Œuvres de François Villon
Exceptionnel et superbe exemplaire imprimé sur grand papier de Hollande relié en veau blond de l’époque aux armes de Christophe de Klinglin (1689-1769), premier président au conseil souverain d’Alsace.
In-8 de XXXIV, 228 pp., 68 pp., (1) f. et 90 pp.

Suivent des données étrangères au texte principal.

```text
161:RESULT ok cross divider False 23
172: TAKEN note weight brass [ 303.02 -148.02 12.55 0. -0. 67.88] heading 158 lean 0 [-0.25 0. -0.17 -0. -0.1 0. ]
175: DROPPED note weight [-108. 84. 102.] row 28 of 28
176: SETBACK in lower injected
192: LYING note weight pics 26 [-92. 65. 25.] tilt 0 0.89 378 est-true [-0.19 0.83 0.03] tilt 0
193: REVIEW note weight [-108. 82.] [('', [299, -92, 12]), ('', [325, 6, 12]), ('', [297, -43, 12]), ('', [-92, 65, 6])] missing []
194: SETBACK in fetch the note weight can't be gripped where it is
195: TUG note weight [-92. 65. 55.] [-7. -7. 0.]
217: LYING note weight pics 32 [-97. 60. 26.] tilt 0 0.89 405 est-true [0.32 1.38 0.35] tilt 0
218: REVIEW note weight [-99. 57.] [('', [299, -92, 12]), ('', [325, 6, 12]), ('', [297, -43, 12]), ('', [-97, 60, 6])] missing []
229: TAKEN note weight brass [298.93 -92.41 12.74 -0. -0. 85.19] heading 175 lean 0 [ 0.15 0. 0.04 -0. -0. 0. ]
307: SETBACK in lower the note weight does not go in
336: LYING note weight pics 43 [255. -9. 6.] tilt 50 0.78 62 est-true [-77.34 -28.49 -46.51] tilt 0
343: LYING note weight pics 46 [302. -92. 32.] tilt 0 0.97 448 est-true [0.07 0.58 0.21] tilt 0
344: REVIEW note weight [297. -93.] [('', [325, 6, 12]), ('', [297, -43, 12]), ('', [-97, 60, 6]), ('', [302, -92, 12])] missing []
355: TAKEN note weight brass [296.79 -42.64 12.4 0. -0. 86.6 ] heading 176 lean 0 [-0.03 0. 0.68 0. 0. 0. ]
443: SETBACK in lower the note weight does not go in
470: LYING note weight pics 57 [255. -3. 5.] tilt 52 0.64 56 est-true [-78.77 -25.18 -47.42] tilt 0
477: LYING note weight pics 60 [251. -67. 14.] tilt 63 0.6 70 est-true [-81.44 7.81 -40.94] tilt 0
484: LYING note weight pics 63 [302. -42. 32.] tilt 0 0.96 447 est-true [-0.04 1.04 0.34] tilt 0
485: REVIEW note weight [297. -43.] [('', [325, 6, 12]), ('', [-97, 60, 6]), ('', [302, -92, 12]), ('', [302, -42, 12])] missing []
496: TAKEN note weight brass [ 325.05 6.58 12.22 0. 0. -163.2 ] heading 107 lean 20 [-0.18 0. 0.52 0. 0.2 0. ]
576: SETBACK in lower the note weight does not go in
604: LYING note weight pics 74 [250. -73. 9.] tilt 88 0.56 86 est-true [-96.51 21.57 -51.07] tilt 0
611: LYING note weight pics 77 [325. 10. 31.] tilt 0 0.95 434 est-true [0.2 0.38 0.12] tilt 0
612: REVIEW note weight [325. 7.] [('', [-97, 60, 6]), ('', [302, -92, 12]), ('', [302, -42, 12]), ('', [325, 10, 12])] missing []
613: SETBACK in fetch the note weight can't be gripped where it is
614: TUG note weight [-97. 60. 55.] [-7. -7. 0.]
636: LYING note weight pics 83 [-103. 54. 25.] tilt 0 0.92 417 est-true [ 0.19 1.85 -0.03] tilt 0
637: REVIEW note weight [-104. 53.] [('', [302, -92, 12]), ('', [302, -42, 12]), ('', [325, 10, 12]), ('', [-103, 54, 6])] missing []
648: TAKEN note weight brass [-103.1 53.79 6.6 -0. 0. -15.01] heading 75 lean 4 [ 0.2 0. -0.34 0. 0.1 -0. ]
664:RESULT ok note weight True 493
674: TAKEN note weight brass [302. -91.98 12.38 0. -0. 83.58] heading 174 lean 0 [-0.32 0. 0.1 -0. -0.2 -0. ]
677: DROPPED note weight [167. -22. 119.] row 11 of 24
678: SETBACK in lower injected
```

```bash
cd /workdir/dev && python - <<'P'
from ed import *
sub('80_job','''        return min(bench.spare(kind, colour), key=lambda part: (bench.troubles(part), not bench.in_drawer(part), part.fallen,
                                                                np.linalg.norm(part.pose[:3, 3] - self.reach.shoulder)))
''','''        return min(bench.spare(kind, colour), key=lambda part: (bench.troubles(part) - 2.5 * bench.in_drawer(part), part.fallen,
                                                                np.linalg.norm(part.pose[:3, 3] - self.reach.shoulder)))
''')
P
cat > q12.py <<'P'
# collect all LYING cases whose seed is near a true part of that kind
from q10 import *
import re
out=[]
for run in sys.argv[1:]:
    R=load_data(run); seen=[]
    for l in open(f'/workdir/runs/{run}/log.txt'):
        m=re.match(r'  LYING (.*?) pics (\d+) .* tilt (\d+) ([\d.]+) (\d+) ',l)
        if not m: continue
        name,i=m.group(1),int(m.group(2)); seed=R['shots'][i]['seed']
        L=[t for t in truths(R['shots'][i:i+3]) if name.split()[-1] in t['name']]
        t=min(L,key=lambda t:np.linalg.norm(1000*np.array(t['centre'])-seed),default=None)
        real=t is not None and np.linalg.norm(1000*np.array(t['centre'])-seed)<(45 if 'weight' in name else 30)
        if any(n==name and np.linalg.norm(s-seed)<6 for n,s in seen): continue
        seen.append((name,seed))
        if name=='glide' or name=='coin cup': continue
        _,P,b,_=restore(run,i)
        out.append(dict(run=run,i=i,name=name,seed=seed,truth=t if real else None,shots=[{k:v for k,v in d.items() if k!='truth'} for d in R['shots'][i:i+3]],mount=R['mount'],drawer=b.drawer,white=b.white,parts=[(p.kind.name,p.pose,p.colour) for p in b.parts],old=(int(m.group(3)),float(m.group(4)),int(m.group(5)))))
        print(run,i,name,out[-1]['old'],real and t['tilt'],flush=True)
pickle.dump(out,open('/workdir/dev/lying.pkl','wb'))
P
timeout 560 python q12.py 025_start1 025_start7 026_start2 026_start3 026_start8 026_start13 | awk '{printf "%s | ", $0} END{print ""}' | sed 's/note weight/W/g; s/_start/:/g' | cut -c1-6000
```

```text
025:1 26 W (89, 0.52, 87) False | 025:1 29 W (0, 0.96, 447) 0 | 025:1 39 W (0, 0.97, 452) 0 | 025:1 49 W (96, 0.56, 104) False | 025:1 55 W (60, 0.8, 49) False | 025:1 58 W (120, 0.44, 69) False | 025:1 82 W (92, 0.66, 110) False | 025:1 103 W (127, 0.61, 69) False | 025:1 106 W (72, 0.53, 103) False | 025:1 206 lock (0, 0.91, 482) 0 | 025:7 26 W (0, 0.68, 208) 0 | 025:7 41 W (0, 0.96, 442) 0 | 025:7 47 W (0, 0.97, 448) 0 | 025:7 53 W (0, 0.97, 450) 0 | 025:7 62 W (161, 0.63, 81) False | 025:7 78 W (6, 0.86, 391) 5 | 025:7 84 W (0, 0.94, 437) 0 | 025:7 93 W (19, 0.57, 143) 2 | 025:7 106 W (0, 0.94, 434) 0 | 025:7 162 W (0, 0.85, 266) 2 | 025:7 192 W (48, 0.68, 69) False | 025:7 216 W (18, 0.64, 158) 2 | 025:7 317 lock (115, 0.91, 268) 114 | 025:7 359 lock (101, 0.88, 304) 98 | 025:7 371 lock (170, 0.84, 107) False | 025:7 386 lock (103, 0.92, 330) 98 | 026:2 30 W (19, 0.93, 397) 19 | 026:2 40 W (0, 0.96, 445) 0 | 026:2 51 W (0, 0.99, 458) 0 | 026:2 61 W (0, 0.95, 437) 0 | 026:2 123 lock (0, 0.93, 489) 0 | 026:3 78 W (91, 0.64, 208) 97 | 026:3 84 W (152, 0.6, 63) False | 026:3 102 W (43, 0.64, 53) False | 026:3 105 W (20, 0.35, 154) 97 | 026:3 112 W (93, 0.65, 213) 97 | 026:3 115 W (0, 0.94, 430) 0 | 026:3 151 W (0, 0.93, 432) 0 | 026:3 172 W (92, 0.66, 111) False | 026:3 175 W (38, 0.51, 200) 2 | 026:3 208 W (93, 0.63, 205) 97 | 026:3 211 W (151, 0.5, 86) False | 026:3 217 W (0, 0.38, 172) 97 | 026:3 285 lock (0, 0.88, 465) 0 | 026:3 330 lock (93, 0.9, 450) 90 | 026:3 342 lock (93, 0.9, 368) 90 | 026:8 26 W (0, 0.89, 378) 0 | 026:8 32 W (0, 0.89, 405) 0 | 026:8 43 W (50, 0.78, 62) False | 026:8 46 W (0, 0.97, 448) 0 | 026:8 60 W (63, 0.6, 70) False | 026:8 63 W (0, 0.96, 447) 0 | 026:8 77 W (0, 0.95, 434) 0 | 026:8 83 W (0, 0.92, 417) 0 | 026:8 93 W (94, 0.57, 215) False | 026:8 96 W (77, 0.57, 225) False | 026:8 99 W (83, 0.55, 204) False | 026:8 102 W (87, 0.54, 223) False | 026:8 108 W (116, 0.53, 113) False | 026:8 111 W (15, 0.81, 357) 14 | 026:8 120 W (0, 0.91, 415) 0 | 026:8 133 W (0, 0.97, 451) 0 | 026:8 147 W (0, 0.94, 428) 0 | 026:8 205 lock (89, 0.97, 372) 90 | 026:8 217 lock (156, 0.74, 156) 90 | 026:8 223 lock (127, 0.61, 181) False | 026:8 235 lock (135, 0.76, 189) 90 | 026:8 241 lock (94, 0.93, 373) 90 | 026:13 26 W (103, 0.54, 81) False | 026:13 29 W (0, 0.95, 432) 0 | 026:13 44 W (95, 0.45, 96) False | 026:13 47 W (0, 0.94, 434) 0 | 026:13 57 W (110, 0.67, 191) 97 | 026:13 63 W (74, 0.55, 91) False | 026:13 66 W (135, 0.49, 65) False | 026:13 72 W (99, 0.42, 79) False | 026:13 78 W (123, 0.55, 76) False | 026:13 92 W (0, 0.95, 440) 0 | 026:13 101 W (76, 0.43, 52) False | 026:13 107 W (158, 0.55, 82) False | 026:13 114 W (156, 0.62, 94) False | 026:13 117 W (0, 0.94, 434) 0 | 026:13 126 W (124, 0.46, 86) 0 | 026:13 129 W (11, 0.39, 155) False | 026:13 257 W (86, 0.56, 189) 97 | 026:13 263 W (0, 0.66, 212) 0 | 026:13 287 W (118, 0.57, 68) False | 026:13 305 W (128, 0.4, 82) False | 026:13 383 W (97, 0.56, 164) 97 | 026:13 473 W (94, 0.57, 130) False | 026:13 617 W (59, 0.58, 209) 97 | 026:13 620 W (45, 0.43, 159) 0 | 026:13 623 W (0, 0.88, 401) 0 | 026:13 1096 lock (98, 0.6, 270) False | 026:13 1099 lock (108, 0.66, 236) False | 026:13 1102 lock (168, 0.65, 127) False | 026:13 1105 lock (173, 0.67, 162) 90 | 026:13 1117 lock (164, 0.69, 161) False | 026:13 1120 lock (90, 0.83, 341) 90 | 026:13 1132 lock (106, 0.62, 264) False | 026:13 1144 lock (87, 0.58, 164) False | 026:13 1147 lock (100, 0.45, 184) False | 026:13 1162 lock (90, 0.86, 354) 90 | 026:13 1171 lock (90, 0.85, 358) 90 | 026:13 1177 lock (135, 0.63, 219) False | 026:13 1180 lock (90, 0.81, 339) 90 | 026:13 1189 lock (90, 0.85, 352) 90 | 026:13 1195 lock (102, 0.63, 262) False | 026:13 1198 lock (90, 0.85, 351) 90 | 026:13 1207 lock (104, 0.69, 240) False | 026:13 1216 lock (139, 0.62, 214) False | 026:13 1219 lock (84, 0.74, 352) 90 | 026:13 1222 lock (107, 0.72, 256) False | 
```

Veau blond, grandes armoiries frappées or au centre des plats, dos lisse finement orné, pièce de titre en maroquin rouge, coupes décorées, tranches rouges. Reliure armoriée de l’époque.
164 x 100 mm.
Villon, François. Œuvres de François Villon : avec les remarques de diverses personnes (Eusèbe de Laurière, Le Duchat et de Formey).
La Haye, Adrien Moetjens, 1742.
Edition importante, la meilleure du XVIIIe siècle, valant, selon Brunet deux à trois fois l’édition Coustelier de 1723 (6 à 8 Fr. Or contre 3 Fr. Or).
Tchemerzine, V, 980 ; Brunet, V, 1249.
En grande partie originale car augmentée de fragments inédits, elle est ainsi décrite par l’illustre bibliographe : « Cette édition est préférable à celle de Coustelier, parce que l’éditeur y a joint de nouvelles notes, quelques fragments inédits, des mémoires touchant Villon par Prosp. Marchand, et une lettre critique extraite du Mercure de février 1724 ».
« Villon est le premier poète à la moderne : le premier où l’on reconnaisse l’âme du poète étonnant, tel que la France l’a conçu, tel que Paris l’a créé, tel qu’il est resté, et tel qu’il devait être depuis maître François… Les émotions de Villon sont violentes et profondes. Mais elles ne le privent pas de raison, si elles le privent de volonté » (André Suarès).
« Avant tout, il est, est pour jamais, le maître de la ballade. Il y acquit une telle supériorité sur celle du Livre des cent ballades qu’il donne l’impression d’une aisance et d’une facilité qui sont, en fait, le comble de l’art. J’en dirai autant de sa langue, si simple et si naturelle, qui ne doit pas même être traduite à l’intention du lecteur d’aujourd’hui, mais ceci ne doit pas non plus nous donner le change. Il n’en était peut-être point ainsi pour ses contemporains des années 60 du XVe siècle, où sa langue devait avoir les couleurs crues de la toile ou du panneau de bois sortant de l’atelier. Toutefois, il a renié et dédaigné l’accompagnement musical traditionnellement imposé à notre poésie lyrique, et il est un des premiers à avoir prononcé la séparation de la musique et de la poésie, celle-ci se contentant, désormais, de son harmonie propre. Son « farfadet » comporte quelque deux mille vers. Imprimé, il tient dans le creux de la main ; aussi ces deux mille vers valent leur pesant d’or et défieront toute insulte du temps » (G. Cohen).
Précieux et élégant volume imprimé sur très beau papier vergé de Hollande admirablement relié en veau blond de l’époque aux grandes armes deChristophe de Klinglin, baron de Hattstatt, fils de Jean-Baptiste, préteur royal de Strasbourg. Né en 1689, reçu conseiller du Roi au conseil souverain d’Alsace en 1716, il en devint le second président en 1719, et ensuite le premier président ; il résilia sa charge en avril 1768 et mourut en son château d’Oberherghiens le 8 août 1769, âgé de 80 ans ; il avait épousé en 1725 Marie-Anne, comtesse de Montjoye.